Wetenschap
Bacteriën, zoals alle levende cellen, hebben energie en voedingsstoffen nodig om eiwitten en structurele membranen op te bouwen en biochemische processen aan te sturen. Bacteriën vereisen bronnen van koolstof, stikstof, fosfor, ijzer en een groot aantal andere moleculen. Koolstof, stikstof en water worden in de grootste hoeveelheden gebruikt. De voedingsbehoeften voor bacteriën kunnen worden gegroepeerd op basis van de koolstofbron en de energiebron. Sommige soorten bacteriën moeten voorgevormde organische moleculen consumeren om energie te verkrijgen, terwijl andere bacteriën hun eigen energie uit anorganische bronnen kunnen genereren.
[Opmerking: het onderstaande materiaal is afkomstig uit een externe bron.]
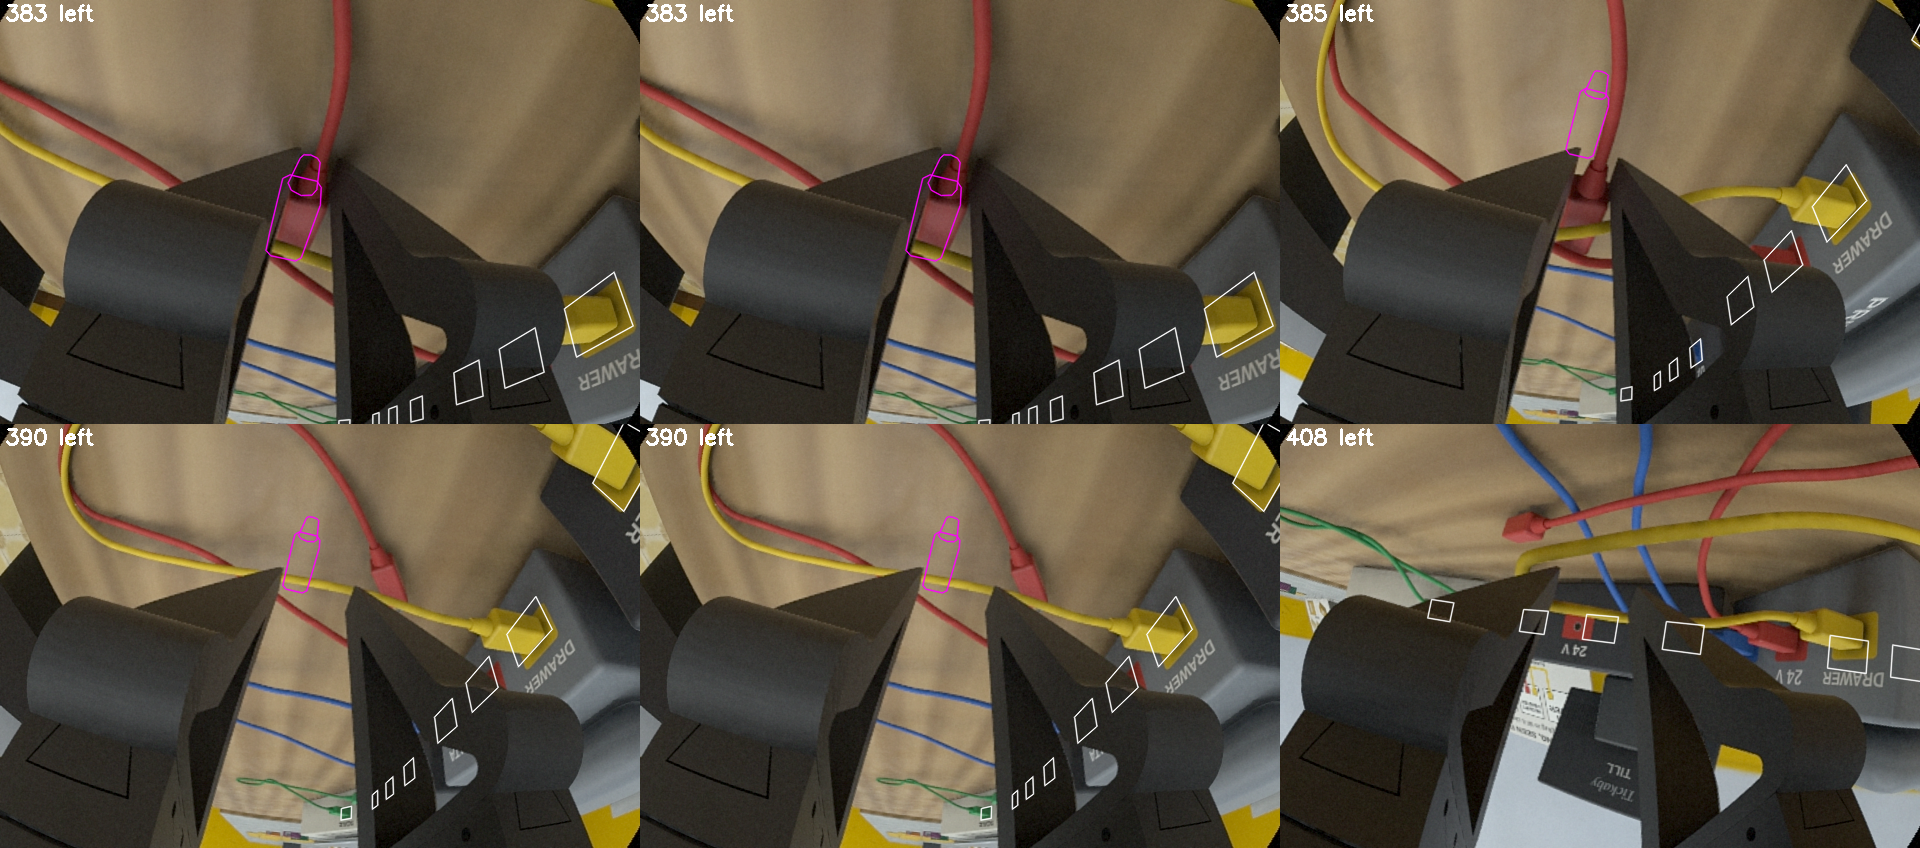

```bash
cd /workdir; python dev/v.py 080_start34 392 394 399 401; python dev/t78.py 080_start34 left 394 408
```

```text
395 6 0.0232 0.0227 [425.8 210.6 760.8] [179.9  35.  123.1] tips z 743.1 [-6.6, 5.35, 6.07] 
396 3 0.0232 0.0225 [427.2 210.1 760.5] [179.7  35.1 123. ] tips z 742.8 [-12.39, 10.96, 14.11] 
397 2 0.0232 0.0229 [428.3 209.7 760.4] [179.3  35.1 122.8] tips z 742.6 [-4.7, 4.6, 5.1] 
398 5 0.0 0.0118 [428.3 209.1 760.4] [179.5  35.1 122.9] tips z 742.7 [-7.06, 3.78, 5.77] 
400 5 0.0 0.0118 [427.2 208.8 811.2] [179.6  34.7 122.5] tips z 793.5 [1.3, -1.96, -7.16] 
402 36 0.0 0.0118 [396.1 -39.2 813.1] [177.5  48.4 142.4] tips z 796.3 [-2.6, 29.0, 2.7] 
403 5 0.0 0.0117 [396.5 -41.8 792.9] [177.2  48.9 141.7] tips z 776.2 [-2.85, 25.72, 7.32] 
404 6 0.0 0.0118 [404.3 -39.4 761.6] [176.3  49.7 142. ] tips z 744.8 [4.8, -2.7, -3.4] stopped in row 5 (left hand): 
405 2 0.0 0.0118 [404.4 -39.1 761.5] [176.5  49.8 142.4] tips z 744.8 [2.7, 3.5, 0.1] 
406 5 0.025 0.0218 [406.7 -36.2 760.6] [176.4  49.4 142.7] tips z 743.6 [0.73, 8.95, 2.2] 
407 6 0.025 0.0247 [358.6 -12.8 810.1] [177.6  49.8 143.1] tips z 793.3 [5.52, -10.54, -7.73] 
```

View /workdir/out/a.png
Autotrophs en Heterotrophs
Sommige bacteriën verkrijgen energie door organische moleculen te consumeren. Deze organismen zijn heterotrofen, zoals dieren en schimmels die andere organismen eten. Andere soorten bacteriën maken hun eigen voedsel door lichtenergie, chemische energie of anorganische stoffen om te zetten in bruikbare energie die deze eencellige organismen nodig hebben om te leven. Deze doe-het-zelfbacteriën zijn autotrofen, zoals planten en algen.
Bacteriën die anorganische verbindingen eten
Sommige autotrofe bacteriën, chemotrofen genaamd, halen hun voeding uit anorganische verbindingen. Koolstofdioxide is meestal de enige bron van cellulaire koolstof. Deze autotrofen gebruiken waterstofsulfide, ammoniak of waterstofgas om koolstof tot noodzakelijke suikers te reduceren. Nitrificerende bacteriën, die ammoniak oxideren tot nitrieten en nitraten, zijn een voorbeeld van bacteriën die autotrofe voeding gebruiken, of meer specifiek, chemoautotrofe voeding.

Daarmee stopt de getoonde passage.